Effect of the type of reducing agents of copper ions in interpolyelectrolyte-metal complexes on the structure and properties of copper-containing nanocomposites
Institute of Macromolecular Chemistry, National Academy of Sciences of Ukraine, 48 Kharkivske Chaussee, 02160 Kyiv, Ukraine
The structural features, thermomechanical and electrical properties of copper-containing polymer nanocomposites formed by chemical reduction of copper ions in interpolyelectrolyte-metal complexes like pectin-Cu2+-polyethyleneimine with the use of various reducing agents (sodium borohydride, hydrazine, and ascorbic acid) are investigated. X-ray diffraction analysis reveals that the use of NaBH4 and C6H8O6 reducing agents results in formation of nanocomposites with Cu/Cu2O "core-shell" nanoparticles, while when using N2H4 as a reductant, nanocomposites with only metallic copper nanoparticles are formed.
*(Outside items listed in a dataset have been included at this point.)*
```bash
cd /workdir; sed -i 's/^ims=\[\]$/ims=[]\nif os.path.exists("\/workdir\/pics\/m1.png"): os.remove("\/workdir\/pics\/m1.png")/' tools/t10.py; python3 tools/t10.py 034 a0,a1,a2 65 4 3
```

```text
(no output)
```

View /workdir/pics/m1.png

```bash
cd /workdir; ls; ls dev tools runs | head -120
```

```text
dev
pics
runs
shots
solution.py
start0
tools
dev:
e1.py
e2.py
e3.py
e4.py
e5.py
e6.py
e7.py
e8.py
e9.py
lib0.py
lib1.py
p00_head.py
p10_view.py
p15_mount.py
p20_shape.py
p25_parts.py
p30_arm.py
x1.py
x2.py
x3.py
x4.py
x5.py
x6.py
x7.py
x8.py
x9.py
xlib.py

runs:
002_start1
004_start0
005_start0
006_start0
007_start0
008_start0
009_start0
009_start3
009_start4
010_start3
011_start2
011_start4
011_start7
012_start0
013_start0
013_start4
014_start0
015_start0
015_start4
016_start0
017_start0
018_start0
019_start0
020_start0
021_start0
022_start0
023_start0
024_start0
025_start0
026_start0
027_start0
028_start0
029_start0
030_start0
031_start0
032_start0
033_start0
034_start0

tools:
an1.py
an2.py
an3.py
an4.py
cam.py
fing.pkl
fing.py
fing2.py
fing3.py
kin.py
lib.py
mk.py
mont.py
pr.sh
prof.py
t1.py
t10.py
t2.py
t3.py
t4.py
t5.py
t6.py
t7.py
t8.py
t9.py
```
Thermo-mechanical analysis shows that the reduction process becomes more efficient with increasing in the molar ratio of (NaBH4 or C6H8O6):Cu2+ from 2 to 6, whereas, in the case of N2H4, complete reduction occurs already at a molar ratio of N2H4:Cu2+ = 2. Copper-containing nanocomposites formed by NaBH4 and N2H4 are established to exhibit semiconductor properties, whereas the initial interpolyelectrolyte complexes and nanocomposites prepared with C6H8O6 are typical dielectrics.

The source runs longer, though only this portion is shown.